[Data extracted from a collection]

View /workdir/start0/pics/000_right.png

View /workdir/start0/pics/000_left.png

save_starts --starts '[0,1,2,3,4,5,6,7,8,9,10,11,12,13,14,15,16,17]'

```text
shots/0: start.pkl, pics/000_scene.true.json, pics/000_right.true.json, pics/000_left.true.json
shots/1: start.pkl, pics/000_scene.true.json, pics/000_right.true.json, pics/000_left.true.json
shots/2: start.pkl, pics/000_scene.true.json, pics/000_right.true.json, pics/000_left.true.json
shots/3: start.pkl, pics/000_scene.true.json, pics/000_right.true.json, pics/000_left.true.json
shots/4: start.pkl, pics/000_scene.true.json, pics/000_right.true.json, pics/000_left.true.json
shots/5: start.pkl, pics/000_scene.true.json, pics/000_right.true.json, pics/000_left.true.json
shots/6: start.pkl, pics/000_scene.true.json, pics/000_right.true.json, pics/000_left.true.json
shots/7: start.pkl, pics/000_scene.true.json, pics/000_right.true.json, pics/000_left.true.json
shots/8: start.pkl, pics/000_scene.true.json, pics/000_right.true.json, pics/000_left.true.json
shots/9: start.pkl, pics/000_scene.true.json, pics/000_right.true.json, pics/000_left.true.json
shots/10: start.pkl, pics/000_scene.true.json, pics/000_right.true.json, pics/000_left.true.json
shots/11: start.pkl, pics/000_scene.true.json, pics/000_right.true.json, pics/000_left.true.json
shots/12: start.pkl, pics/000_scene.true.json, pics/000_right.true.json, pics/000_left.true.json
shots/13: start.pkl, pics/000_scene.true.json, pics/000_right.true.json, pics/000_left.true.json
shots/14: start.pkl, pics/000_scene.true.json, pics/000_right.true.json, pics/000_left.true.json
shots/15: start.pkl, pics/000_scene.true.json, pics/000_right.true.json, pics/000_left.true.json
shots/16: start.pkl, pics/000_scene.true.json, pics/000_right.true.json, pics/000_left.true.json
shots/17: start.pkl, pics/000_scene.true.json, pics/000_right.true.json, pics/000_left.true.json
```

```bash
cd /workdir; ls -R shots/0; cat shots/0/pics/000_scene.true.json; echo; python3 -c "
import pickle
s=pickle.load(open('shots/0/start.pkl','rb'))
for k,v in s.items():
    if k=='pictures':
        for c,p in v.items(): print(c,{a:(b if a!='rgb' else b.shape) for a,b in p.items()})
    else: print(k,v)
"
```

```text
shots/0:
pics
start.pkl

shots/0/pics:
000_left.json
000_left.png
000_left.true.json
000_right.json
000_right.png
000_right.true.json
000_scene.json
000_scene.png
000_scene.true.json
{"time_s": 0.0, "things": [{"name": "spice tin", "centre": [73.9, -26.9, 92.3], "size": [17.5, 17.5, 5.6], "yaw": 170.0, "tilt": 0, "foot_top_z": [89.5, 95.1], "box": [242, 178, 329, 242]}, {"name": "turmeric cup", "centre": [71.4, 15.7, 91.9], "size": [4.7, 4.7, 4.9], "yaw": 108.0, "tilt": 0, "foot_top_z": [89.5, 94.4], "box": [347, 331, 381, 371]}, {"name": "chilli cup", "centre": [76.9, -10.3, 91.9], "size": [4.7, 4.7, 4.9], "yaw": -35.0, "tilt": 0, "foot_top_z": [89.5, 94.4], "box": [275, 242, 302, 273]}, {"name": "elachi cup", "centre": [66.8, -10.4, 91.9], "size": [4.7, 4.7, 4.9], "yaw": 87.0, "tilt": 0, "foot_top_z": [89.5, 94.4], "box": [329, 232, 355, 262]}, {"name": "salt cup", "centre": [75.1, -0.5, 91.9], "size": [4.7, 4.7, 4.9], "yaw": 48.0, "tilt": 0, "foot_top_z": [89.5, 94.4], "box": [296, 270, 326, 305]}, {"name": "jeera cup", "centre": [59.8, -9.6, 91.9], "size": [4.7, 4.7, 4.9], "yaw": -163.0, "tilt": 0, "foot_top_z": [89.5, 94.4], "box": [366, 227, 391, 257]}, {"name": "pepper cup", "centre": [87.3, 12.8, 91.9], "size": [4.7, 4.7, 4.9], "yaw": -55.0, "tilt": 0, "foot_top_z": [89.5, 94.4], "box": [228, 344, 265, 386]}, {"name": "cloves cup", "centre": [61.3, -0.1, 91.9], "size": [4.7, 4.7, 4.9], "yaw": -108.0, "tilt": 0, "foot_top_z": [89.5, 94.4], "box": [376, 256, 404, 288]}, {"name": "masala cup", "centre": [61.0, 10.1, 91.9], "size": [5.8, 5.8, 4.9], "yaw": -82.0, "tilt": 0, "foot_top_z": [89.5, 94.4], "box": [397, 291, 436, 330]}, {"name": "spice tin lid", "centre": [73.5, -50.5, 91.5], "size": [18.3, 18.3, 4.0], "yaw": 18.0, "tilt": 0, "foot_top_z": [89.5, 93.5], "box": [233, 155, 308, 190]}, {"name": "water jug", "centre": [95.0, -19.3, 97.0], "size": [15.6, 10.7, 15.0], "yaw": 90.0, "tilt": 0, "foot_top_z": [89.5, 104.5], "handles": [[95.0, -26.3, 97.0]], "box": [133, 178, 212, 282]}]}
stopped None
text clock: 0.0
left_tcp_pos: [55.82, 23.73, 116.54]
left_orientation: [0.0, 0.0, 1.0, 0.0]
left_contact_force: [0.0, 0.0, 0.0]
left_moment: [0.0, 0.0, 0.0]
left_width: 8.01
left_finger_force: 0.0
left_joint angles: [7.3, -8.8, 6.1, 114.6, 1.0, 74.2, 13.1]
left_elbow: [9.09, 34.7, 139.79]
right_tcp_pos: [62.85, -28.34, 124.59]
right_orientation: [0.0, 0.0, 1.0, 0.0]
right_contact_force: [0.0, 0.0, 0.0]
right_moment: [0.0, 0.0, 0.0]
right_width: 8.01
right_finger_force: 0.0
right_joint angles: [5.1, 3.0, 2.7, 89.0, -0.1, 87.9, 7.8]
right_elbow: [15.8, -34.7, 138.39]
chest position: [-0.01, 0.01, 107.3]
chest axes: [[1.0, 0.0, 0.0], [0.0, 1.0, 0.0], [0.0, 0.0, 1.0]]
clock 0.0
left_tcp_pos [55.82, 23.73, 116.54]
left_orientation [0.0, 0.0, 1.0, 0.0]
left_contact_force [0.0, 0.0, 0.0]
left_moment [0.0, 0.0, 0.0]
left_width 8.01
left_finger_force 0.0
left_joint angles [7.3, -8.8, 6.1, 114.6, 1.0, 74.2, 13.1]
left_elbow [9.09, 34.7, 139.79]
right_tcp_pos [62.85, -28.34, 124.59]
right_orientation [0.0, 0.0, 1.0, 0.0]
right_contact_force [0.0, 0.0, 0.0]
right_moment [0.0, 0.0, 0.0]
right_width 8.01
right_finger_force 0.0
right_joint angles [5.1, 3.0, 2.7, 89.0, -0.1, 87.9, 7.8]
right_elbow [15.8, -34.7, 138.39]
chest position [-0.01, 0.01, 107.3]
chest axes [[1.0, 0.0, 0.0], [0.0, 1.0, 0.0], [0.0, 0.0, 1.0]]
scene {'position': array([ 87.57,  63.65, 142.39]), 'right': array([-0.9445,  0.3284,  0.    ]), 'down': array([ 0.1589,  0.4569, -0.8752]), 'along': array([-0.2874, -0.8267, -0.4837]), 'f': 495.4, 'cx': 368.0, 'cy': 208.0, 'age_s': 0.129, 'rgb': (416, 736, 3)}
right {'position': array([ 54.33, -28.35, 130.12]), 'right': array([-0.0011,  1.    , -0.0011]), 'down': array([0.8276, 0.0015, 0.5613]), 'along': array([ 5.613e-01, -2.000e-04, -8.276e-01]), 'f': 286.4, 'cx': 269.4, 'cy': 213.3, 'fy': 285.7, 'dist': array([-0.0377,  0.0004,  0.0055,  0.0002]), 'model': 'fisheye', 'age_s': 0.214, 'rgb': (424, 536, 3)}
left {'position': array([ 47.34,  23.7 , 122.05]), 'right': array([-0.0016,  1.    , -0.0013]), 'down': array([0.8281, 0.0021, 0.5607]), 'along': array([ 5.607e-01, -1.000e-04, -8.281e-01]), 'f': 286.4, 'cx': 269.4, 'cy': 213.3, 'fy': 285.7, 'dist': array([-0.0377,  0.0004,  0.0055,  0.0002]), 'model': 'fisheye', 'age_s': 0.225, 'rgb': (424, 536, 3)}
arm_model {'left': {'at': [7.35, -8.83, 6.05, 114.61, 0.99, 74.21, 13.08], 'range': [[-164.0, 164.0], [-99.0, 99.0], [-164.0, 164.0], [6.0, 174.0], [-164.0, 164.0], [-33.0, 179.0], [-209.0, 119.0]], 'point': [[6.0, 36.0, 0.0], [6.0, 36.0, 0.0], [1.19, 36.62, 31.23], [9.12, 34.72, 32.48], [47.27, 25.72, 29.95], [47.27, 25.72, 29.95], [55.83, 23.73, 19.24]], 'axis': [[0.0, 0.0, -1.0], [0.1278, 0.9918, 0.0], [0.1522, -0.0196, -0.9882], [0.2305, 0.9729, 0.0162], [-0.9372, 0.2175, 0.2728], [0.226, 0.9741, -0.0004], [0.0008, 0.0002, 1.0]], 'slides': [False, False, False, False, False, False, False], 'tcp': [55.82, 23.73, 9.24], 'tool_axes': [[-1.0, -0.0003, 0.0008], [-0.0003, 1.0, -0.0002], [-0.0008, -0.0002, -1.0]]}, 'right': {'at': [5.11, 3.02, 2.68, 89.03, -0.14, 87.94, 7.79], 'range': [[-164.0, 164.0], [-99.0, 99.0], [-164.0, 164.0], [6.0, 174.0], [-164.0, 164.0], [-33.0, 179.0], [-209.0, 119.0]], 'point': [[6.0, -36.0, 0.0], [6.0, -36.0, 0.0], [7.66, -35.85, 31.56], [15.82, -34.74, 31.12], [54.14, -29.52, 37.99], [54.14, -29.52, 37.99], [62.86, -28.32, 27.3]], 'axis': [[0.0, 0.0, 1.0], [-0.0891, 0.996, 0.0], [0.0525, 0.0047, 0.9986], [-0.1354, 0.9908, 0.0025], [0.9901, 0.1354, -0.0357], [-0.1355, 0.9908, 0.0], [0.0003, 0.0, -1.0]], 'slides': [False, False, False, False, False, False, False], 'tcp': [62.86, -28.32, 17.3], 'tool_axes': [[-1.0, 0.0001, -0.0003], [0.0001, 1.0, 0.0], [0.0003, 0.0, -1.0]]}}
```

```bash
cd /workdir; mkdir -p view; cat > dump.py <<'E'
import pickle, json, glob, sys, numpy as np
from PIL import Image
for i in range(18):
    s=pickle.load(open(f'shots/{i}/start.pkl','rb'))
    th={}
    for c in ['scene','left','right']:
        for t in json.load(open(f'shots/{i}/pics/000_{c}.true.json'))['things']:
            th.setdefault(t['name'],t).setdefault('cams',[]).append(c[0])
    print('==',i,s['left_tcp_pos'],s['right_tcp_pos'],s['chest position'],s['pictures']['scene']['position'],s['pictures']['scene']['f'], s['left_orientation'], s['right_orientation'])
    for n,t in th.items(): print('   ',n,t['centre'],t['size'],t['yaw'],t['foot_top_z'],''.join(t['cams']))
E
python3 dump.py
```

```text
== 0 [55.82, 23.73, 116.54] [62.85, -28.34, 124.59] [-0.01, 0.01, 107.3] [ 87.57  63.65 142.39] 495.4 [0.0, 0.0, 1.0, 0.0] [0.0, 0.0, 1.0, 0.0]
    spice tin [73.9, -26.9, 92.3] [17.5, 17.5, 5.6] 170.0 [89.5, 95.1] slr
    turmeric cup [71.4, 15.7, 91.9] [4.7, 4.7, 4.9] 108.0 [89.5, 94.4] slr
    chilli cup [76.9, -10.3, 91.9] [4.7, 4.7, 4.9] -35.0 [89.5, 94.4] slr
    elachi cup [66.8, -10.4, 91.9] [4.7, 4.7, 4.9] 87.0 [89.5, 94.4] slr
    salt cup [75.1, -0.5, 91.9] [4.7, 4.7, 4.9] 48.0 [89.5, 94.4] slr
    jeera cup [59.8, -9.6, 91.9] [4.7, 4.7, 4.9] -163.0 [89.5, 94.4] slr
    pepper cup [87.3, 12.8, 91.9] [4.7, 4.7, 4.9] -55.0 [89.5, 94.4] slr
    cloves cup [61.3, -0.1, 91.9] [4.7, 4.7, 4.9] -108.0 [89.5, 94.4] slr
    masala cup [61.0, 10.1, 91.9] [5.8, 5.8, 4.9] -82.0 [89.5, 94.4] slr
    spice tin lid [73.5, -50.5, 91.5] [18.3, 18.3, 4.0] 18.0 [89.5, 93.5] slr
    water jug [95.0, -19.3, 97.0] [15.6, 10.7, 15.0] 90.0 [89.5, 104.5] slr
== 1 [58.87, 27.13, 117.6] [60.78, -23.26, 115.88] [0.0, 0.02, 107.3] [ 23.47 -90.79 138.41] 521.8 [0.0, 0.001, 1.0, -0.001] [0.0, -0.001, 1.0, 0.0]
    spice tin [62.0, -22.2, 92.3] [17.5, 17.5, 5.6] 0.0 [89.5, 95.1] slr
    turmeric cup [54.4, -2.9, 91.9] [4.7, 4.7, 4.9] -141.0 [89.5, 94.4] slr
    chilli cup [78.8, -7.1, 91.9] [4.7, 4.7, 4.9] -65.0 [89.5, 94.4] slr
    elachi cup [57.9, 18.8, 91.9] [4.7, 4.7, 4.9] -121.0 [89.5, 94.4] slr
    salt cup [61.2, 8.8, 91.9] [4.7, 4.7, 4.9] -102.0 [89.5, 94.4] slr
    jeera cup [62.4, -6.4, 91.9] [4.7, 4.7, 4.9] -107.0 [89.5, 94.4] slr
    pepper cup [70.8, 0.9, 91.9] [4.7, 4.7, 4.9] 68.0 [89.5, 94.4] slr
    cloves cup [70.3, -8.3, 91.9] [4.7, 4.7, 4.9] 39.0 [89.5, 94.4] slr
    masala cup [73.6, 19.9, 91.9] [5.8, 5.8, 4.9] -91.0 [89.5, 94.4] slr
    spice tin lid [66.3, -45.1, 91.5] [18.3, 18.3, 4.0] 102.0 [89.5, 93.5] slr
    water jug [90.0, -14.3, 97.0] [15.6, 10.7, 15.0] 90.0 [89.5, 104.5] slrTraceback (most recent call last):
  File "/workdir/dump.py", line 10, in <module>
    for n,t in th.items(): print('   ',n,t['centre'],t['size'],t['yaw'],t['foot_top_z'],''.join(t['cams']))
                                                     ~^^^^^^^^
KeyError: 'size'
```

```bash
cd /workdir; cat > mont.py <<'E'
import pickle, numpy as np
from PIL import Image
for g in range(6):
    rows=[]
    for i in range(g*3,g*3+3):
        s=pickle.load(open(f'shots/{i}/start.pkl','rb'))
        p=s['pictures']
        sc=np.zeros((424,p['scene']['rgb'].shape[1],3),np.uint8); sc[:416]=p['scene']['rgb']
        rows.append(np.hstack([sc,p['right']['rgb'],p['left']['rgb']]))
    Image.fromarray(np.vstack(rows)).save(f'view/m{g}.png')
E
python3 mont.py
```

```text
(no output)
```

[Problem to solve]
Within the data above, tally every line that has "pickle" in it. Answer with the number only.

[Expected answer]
6